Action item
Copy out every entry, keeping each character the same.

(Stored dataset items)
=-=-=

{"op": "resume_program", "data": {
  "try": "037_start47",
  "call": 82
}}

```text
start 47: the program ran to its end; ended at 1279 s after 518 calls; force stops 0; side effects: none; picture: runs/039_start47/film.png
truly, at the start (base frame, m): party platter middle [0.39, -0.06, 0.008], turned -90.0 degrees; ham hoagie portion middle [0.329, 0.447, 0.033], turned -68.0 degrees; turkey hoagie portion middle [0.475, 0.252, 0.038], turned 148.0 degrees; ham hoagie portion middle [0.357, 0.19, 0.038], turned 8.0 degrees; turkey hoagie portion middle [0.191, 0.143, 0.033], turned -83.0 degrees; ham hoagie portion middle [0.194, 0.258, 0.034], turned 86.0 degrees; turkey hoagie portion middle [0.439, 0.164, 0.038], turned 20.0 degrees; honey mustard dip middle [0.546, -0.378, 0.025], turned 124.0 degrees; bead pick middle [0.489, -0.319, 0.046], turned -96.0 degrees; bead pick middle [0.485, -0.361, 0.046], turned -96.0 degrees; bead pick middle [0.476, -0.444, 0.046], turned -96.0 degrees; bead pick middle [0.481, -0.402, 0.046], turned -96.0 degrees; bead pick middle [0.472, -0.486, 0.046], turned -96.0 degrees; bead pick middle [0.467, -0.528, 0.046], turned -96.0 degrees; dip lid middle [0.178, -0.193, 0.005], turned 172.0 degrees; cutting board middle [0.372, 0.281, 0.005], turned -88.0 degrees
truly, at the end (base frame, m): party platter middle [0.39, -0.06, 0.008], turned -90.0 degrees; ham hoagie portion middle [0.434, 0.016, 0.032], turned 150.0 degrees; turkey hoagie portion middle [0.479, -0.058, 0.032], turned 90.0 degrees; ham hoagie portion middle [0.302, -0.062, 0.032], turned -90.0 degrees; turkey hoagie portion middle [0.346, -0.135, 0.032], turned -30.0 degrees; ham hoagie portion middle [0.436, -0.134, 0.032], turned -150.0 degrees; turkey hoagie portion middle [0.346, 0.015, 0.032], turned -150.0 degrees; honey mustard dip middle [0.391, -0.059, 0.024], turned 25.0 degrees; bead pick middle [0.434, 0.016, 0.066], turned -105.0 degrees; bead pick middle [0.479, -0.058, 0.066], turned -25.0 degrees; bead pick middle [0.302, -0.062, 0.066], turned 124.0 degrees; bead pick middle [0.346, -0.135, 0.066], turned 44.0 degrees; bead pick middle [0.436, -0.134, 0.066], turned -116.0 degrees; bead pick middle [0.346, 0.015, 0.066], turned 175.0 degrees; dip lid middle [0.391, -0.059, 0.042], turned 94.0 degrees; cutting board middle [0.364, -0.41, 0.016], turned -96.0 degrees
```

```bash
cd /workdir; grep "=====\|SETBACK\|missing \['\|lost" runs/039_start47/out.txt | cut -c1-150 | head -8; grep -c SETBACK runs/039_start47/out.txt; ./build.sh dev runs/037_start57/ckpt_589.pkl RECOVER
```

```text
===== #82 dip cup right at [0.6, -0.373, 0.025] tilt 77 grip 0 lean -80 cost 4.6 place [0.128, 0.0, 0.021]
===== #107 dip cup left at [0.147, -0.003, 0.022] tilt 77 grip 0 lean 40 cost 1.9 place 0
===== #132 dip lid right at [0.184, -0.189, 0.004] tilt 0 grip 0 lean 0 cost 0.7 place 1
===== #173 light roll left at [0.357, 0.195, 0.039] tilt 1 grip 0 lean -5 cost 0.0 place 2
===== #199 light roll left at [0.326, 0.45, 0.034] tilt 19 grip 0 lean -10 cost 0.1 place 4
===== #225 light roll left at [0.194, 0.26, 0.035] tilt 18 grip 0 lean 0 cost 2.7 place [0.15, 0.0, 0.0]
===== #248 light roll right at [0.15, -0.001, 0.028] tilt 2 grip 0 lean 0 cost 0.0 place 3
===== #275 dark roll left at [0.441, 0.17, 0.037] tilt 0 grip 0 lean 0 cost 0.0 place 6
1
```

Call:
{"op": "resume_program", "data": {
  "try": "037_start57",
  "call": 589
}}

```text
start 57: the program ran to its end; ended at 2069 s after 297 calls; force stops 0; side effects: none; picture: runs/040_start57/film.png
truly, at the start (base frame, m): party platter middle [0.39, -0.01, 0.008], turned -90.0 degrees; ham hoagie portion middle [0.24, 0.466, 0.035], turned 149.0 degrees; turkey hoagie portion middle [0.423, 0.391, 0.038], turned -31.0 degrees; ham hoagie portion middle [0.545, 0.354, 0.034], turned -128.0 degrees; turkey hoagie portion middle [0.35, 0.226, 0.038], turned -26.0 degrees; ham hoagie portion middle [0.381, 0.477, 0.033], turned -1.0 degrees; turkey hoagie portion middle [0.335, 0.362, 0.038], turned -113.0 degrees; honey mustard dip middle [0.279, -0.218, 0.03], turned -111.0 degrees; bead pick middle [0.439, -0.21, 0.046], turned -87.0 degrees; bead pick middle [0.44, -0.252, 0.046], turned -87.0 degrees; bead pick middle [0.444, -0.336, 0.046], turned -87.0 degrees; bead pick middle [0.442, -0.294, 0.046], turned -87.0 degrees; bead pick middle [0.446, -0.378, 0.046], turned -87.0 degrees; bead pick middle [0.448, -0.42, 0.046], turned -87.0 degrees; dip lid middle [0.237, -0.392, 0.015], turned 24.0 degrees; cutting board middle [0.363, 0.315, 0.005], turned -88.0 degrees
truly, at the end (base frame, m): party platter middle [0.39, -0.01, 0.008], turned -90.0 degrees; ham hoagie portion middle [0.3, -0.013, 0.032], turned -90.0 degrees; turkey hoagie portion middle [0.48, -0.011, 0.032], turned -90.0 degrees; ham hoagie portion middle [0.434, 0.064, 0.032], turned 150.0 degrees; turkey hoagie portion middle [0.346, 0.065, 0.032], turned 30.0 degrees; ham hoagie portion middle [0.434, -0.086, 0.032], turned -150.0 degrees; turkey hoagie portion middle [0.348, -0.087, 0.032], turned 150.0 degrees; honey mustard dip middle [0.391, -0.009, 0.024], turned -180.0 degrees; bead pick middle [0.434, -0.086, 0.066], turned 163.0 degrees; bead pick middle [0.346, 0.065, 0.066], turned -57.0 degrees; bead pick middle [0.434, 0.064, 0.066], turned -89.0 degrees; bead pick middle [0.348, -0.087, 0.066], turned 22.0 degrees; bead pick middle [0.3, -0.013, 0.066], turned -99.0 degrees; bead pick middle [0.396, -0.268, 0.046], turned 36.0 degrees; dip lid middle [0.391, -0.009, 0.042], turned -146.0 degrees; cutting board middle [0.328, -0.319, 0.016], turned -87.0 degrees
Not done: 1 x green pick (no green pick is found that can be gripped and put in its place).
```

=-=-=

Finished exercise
{"op": "resume_program", "data": {
  "try": "037_start47",
  "call": 82
}}

```text
start 47: the program ran to its end; ended at 1279 s after 518 calls; force stops 0; side effects: none; picture: runs/039_start47/film.png
truly, at the start (base frame, m): party platter middle [0.39, -0.06, 0.008], turned -90.0 degrees; ham hoagie portion middle [0.329, 0.447, 0.033], turned -68.0 degrees; turkey hoagie portion middle [0.475, 0.252, 0.038], turned 148.0 degrees; ham hoagie portion middle [0.357, 0.19, 0.038], turned 8.0 degrees; turkey hoagie portion middle [0.191, 0.143, 0.033], turned -83.0 degrees; ham hoagie portion middle [0.194, 0.258, 0.034], turned 86.0 degrees; turkey hoagie portion middle [0.439, 0.164, 0.038], turned 20.0 degrees; honey mustard dip middle [0.546, -0.378, 0.025], turned 124.0 degrees; bead pick middle [0.489, -0.319, 0.046], turned -96.0 degrees; bead pick middle [0.485, -0.361, 0.046], turned -96.0 degrees; bead pick middle [0.476, -0.444, 0.046], turned -96.0 degrees; bead pick middle [0.481, -0.402, 0.046], turned -96.0 degrees; bead pick middle [0.472, -0.486, 0.046], turned -96.0 degrees; bead pick middle [0.467, -0.528, 0.046], turned -96.0 degrees; dip lid middle [0.178, -0.193, 0.005], turned 172.0 degrees; cutting board middle [0.372, 0.281, 0.005], turned -88.0 degrees
truly, at the end (base frame, m): party platter middle [0.39, -0.06, 0.008], turned -90.0 degrees; ham hoagie portion middle [0.434, 0.016, 0.032], turned 150.0 degrees; turkey hoagie portion middle [0.479, -0.058, 0.032], turned 90.0 degrees; ham hoagie portion middle [0.302, -0.062, 0.032], turned -90.0 degrees; turkey hoagie portion middle [0.346, -0.135, 0.032], turned -30.0 degrees; ham hoagie portion middle [0.436, -0.134, 0.032], turned -150.0 degrees; turkey hoagie portion middle [0.346, 0.015, 0.032], turned -150.0 degrees; honey mustard dip middle [0.391, -0.059, 0.024], turned 25.0 degrees; bead pick middle [0.434, 0.016, 0.066], turned -105.0 degrees; bead pick middle [0.479, -0.058, 0.066], turned -25.0 degrees; bead pick middle [0.302, -0.062, 0.066], turned 124.0 degrees; bead pick middle [0.346, -0.135, 0.066], turned 44.0 degrees; bead pick middle [0.436, -0.134, 0.066], turned -116.0 degrees; bead pick middle [0.346, 0.015, 0.066], turned 175.0 degrees; dip lid middle [0.391, -0.059, 0.042], turned 94.0 degrees; cutting board middle [0.364, -0.41, 0.016], turned -96.0 degrees
```

```bash
cd /workdir; grep "=====\|SETBACK\|missing \['\|lost" runs/039_start47/out.txt | cut -c1-150 | head -8; grep -c SETBACK runs/039_start47/out.txt; ./build.sh dev runs/037_start57/ckpt_589.pkl RECOVER
```

```text
===== #82 dip cup right at [0.6, -0.373, 0.025] tilt 77 grip 0 lean -80 cost 4.6 place [0.128, 0.0, 0.021]
===== #107 dip cup left at [0.147, -0.003, 0.022] tilt 77 grip 0 lean 40 cost 1.9 place 0
===== #132 dip lid right at [0.184, -0.189, 0.004] tilt 0 grip 0 lean 0 cost 0.7 place 1
===== #173 light roll left at [0.357, 0.195, 0.039] tilt 1 grip 0 lean -5 cost 0.0 place 2
===== #199 light roll left at [0.326, 0.45, 0.034] tilt 19 grip 0 lean -10 cost 0.1 place 4
===== #225 light roll left at [0.194, 0.26, 0.035] tilt 18 grip 0 lean 0 cost 2.7 place [0.15, 0.0, 0.0]
===== #248 light roll right at [0.15, -0.001, 0.028] tilt 2 grip 0 lean 0 cost 0.0 place 3
===== #275 dark roll left at [0.441, 0.17, 0.037] tilt 0 grip 0 lean 0 cost 0.0 place 6
1
```

Call:
{"op": "resume_program", "data": {
  "try": "037_start57",
  "call": 589
}}

```text
start 57: the program ran to its end; ended at 2069 s after 297 calls; force stops 0; side effects: none; picture: runs/040_start57/film.png
truly, at the start (base frame, m): party platter middle [0.39, -0.01, 0.008], turned -90.0 degrees; ham hoagie portion middle [0.24, 0.466, 0.035], turned 149.0 degrees; turkey hoagie portion middle [0.423, 0.391, 0.038], turned -31.0 degrees; ham hoagie portion middle [0.545, 0.354, 0.034], turned -128.0 degrees; turkey hoagie portion middle [0.35, 0.226, 0.038], turned -26.0 degrees; ham hoagie portion middle [0.381, 0.477, 0.033], turned -1.0 degrees; turkey hoagie portion middle [0.335, 0.362, 0.038], turned -113.0 degrees; honey mustard dip middle [0.279, -0.218, 0.03], turned -111.0 degrees; bead pick middle [0.439, -0.21, 0.046], turned -87.0 degrees; bead pick middle [0.44, -0.252, 0.046], turned -87.0 degrees; bead pick middle [0.444, -0.336, 0.046], turned -87.0 degrees; bead pick middle [0.442, -0.294, 0.046], turned -87.0 degrees; bead pick middle [0.446, -0.378, 0.046], turned -87.0 degrees; bead pick middle [0.448, -0.42, 0.046], turned -87.0 degrees; dip lid middle [0.237, -0.392, 0.015], turned 24.0 degrees; cutting board middle [0.363, 0.315, 0.005], turned -88.0 degrees
truly, at the end (base frame, m): party platter middle [0.39, -0.01, 0.008], turned -90.0 degrees; ham hoagie portion middle [0.3, -0.013, 0.032], turned -90.0 degrees; turkey hoagie portion middle [0.48, -0.011, 0.032], turned -90.0 degrees; ham hoagie portion middle [0.434, 0.064, 0.032], turned 150.0 degrees; turkey hoagie portion middle [0.346, 0.065, 0.032], turned 30.0 degrees; ham hoagie portion middle [0.434, -0.086, 0.032], turned -150.0 degrees; turkey hoagie portion middle [0.348, -0.087, 0.032], turned 150.0 degrees; honey mustard dip middle [0.391, -0.009, 0.024], turned -180.0 degrees; bead pick middle [0.434, -0.086, 0.066], turned 163.0 degrees; bead pick middle [0.346, 0.065, 0.066], turned -57.0 degrees; bead pick middle [0.434, 0.064, 0.066], turned -89.0 degrees; bead pick middle [0.348, -0.087, 0.066], turned 22.0 degrees; bead pick middle [0.3, -0.013, 0.066], turned -99.0 degrees; bead pick middle [0.396, -0.268, 0.046], turned 36.0 degrees; dip lid middle [0.391, -0.009, 0.042], turned -146.0 degrees; cutting board middle [0.328, -0.319, 0.016], turned -87.0 degrees
Not done: 1 x green pick (no green pick is found that can be gripped and put in its place).
```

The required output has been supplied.